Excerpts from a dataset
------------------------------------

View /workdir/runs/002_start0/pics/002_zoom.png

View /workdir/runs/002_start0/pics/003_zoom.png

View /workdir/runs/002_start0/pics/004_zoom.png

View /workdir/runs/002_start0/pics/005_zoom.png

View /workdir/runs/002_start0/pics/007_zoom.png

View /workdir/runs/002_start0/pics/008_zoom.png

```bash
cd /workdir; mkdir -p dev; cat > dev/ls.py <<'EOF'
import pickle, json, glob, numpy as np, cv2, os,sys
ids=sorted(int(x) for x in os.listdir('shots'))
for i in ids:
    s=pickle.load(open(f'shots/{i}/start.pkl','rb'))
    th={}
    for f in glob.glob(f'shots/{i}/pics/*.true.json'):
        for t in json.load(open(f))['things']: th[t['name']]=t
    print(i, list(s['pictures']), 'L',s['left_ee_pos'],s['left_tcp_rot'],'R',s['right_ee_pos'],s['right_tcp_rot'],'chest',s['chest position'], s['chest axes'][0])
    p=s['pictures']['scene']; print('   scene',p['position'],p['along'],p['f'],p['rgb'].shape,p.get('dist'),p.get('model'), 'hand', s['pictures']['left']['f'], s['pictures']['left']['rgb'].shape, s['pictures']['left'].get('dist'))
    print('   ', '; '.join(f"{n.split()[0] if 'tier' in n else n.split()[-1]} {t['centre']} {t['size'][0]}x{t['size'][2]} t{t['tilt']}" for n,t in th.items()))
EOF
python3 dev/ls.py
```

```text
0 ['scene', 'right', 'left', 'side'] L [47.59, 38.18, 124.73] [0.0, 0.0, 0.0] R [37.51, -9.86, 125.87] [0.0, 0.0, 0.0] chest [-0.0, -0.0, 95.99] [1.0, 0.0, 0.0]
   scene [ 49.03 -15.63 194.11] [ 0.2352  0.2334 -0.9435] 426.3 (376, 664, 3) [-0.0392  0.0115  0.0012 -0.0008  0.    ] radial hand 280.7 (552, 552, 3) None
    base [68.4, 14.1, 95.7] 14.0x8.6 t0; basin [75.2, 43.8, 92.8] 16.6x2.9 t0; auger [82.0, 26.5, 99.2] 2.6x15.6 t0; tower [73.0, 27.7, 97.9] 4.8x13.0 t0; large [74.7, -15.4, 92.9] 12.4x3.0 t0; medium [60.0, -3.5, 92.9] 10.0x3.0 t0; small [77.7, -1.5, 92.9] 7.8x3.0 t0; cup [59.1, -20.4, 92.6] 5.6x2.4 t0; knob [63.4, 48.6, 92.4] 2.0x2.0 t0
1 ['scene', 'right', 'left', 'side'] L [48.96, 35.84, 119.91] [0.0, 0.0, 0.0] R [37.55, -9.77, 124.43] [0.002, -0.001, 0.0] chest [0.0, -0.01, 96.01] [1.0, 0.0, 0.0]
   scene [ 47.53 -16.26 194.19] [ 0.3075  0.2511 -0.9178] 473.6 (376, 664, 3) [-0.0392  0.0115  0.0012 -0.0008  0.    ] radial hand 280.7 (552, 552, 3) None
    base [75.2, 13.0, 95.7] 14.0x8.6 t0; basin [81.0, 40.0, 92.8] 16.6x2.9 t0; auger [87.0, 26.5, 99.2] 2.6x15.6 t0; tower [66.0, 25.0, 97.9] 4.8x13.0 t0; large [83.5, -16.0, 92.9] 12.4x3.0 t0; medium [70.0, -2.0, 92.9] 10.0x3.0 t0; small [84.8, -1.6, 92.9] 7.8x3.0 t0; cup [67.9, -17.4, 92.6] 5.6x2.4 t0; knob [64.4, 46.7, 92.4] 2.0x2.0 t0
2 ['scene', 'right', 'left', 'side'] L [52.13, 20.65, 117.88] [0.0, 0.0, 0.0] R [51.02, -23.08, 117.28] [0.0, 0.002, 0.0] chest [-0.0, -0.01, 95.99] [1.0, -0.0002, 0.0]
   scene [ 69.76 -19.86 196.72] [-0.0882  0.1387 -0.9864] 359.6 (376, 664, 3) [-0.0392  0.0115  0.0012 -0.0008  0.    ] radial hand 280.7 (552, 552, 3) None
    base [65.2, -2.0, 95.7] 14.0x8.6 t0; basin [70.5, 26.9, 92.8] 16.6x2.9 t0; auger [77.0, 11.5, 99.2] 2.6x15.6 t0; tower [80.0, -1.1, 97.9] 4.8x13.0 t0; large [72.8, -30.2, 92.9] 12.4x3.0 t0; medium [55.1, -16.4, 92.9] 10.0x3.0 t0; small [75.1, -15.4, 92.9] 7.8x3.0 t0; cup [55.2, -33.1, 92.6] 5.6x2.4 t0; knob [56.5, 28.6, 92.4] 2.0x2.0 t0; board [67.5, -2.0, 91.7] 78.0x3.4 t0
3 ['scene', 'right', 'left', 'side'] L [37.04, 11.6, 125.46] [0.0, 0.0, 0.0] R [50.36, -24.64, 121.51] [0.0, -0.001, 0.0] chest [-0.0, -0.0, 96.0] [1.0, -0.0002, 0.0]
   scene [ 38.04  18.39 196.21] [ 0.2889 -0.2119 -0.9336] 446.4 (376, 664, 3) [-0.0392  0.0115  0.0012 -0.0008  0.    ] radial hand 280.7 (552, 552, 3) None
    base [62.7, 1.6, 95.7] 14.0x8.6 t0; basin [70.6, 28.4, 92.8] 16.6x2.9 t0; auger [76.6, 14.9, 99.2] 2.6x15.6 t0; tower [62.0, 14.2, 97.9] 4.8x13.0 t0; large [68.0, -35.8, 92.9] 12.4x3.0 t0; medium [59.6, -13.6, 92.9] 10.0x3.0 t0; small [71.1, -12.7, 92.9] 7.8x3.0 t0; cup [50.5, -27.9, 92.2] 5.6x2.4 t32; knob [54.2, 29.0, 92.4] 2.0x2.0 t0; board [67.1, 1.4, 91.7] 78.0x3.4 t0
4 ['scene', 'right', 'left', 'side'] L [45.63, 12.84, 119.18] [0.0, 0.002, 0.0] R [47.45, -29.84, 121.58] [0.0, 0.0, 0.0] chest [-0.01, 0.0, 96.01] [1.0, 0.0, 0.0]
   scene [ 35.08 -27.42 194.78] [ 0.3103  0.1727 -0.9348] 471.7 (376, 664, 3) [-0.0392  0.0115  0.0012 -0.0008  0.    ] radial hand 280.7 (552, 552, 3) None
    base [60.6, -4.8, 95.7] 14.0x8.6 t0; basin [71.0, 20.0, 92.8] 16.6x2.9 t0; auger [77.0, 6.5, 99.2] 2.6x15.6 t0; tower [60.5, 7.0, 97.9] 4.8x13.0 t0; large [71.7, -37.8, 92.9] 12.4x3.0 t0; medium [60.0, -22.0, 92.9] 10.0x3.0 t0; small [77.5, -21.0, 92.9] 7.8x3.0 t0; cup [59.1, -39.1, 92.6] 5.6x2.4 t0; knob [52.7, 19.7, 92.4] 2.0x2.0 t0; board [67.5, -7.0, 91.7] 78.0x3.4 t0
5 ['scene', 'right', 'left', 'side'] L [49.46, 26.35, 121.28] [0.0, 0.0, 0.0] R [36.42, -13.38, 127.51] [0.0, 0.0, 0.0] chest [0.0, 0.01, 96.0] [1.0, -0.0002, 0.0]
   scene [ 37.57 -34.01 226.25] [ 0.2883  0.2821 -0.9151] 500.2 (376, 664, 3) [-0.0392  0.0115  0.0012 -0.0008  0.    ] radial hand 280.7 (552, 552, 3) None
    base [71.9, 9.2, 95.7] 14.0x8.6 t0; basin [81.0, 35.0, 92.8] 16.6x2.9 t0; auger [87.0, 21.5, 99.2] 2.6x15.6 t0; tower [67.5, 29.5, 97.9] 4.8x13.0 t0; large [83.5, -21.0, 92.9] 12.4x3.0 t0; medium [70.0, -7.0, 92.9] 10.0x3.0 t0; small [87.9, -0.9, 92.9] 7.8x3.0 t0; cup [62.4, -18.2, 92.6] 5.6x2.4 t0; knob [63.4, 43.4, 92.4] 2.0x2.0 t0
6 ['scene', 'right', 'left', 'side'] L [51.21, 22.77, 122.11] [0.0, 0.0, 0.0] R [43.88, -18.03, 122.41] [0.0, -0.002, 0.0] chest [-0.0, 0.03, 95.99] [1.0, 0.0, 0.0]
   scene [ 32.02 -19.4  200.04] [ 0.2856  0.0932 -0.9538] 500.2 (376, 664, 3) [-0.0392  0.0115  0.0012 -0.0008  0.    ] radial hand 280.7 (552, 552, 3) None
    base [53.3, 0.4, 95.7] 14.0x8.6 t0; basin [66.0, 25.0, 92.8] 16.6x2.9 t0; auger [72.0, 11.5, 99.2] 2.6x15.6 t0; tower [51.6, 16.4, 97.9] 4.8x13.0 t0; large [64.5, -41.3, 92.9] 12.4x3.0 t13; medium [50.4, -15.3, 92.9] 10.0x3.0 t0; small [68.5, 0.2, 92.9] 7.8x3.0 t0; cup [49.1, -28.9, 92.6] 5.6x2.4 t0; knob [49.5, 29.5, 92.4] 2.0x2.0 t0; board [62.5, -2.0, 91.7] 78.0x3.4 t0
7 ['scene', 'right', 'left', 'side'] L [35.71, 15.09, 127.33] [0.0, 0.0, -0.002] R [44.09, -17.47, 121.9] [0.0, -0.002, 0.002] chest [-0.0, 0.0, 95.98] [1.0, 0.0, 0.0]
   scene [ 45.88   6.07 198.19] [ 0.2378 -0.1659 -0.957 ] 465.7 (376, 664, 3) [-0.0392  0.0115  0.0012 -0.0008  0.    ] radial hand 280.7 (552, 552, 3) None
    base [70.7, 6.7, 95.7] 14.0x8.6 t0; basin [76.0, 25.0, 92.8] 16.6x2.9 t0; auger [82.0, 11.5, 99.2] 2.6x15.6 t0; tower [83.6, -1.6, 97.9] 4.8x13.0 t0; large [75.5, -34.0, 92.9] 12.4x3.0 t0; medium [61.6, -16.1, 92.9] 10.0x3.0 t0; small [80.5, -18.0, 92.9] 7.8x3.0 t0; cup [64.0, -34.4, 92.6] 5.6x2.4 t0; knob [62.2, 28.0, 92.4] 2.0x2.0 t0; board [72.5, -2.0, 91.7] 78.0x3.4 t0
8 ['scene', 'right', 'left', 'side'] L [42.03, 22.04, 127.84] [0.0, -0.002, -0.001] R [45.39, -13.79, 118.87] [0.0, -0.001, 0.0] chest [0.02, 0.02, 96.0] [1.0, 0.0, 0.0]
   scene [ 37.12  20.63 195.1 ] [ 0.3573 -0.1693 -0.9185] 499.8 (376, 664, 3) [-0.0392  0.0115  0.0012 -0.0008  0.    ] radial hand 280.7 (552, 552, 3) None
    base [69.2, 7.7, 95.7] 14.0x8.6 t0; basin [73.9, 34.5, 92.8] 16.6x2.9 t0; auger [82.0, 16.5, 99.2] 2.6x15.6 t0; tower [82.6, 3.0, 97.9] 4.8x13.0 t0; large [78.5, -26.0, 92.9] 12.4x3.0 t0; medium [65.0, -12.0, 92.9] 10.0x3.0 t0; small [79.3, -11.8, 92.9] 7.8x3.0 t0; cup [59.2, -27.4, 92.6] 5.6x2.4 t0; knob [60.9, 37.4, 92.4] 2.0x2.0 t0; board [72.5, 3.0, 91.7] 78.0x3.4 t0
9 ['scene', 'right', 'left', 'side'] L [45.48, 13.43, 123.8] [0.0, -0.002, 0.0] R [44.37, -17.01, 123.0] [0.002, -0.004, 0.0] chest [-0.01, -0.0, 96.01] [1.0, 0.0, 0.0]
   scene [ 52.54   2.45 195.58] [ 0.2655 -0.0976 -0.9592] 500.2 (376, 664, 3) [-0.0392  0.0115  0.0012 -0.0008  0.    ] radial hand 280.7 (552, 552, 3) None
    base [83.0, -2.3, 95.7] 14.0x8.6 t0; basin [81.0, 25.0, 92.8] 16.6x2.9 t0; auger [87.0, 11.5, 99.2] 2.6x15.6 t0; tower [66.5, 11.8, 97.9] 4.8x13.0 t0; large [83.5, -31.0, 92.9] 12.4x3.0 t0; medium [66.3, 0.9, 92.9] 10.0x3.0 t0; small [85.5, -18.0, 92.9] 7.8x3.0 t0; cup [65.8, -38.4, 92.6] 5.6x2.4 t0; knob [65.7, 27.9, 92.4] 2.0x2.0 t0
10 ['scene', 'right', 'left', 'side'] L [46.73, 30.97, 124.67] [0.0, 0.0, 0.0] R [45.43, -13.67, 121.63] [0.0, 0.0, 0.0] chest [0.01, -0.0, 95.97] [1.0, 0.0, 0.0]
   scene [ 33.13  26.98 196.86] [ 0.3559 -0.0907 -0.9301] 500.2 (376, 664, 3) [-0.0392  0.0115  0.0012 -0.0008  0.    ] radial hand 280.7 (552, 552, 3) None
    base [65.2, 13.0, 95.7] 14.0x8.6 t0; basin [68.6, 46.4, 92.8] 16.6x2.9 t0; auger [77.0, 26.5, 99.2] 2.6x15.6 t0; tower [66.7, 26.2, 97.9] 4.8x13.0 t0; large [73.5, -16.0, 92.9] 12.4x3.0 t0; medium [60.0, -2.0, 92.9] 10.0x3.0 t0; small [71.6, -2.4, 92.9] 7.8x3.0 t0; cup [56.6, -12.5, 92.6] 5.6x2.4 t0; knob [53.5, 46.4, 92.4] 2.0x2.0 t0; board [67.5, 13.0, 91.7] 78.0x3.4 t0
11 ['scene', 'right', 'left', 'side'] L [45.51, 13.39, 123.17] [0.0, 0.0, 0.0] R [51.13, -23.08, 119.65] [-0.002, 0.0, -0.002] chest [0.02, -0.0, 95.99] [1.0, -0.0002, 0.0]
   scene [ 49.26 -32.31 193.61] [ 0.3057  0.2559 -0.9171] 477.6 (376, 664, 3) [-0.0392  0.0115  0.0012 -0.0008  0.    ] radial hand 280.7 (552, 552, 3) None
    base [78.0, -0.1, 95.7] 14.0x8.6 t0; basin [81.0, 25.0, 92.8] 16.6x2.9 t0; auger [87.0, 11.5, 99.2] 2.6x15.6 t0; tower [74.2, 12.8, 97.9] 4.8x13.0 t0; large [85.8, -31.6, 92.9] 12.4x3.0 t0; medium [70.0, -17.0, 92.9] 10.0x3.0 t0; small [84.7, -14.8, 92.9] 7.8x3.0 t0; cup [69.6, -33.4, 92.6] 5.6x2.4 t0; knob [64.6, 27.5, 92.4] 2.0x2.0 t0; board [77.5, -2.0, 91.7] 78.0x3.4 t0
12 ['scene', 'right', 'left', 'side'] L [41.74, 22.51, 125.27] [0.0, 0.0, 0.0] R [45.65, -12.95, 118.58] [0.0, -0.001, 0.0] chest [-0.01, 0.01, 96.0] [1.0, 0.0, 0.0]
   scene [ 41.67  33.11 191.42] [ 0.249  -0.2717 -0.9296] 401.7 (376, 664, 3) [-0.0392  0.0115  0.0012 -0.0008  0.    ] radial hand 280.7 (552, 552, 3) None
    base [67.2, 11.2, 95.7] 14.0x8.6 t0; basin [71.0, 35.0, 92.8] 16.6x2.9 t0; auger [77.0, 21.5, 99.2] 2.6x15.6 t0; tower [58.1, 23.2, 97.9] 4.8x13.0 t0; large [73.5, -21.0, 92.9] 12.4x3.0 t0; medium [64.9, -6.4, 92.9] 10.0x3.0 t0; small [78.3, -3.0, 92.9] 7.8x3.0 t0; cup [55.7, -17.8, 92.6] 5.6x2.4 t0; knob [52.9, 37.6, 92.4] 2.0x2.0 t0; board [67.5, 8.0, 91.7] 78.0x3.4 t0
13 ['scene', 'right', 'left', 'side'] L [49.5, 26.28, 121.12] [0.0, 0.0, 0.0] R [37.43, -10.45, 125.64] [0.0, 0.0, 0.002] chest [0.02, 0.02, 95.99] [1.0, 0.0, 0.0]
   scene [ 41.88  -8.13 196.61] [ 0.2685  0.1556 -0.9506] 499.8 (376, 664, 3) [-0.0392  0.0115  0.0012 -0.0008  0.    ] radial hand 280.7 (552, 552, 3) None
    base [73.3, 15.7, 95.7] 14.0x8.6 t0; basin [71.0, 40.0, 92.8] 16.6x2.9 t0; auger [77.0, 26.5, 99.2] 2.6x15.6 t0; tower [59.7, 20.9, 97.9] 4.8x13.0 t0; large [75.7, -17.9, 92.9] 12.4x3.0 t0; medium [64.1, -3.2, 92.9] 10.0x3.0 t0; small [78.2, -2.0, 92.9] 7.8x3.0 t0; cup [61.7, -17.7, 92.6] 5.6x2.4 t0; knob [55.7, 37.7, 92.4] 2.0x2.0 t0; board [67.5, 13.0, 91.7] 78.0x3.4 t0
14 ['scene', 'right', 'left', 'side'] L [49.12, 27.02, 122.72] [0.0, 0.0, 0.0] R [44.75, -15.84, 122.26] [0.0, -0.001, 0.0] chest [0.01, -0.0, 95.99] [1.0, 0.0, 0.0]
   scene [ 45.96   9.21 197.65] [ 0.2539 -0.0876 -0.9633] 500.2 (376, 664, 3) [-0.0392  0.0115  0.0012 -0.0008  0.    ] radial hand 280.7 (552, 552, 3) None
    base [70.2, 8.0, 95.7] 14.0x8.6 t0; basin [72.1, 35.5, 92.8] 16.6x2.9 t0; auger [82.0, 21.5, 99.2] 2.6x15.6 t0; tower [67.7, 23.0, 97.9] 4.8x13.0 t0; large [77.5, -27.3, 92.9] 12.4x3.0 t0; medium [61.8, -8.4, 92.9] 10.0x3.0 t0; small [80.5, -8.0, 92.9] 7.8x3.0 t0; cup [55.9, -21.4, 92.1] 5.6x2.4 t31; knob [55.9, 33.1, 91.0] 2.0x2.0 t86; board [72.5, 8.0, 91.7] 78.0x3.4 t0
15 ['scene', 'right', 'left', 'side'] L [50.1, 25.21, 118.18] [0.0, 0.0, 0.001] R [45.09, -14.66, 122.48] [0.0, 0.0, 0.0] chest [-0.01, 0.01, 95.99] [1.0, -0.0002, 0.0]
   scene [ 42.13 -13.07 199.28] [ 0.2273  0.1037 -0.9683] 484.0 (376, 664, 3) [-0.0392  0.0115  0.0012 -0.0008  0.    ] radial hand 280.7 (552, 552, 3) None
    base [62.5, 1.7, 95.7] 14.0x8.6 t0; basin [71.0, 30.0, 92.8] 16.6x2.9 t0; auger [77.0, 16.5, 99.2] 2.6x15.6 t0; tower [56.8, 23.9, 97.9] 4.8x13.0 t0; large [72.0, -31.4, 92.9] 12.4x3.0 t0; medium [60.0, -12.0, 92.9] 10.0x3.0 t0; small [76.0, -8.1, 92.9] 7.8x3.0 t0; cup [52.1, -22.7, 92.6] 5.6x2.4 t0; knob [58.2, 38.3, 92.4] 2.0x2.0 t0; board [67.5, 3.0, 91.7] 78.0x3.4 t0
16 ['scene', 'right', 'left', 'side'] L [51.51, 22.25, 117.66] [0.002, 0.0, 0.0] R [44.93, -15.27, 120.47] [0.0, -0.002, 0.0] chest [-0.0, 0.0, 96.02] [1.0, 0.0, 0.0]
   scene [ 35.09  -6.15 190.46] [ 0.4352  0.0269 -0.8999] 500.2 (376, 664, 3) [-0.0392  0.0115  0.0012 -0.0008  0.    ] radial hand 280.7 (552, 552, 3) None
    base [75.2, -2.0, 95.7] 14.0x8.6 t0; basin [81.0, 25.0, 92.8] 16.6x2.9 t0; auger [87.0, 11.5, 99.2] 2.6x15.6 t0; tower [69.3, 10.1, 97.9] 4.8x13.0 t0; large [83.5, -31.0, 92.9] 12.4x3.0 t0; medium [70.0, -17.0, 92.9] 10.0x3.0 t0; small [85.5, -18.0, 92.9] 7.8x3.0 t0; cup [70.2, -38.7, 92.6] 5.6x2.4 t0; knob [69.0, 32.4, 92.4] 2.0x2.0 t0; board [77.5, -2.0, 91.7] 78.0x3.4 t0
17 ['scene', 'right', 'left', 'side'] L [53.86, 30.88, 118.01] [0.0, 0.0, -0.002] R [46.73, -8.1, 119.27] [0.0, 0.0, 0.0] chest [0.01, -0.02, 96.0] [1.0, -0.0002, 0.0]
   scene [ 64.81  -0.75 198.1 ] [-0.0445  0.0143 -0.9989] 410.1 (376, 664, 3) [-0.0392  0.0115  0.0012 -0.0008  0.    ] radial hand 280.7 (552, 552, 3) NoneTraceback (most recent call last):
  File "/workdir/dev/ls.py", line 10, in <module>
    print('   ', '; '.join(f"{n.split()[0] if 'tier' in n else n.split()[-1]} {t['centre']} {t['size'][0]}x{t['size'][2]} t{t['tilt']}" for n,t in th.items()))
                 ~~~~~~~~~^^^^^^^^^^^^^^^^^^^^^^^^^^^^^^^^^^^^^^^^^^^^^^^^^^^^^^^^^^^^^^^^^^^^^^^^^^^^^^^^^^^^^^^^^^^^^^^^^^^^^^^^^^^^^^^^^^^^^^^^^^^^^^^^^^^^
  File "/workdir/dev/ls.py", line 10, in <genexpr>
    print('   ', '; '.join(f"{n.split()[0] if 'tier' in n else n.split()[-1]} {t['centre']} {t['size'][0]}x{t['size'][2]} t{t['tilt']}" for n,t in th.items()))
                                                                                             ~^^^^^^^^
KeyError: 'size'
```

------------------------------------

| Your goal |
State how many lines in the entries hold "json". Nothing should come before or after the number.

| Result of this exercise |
3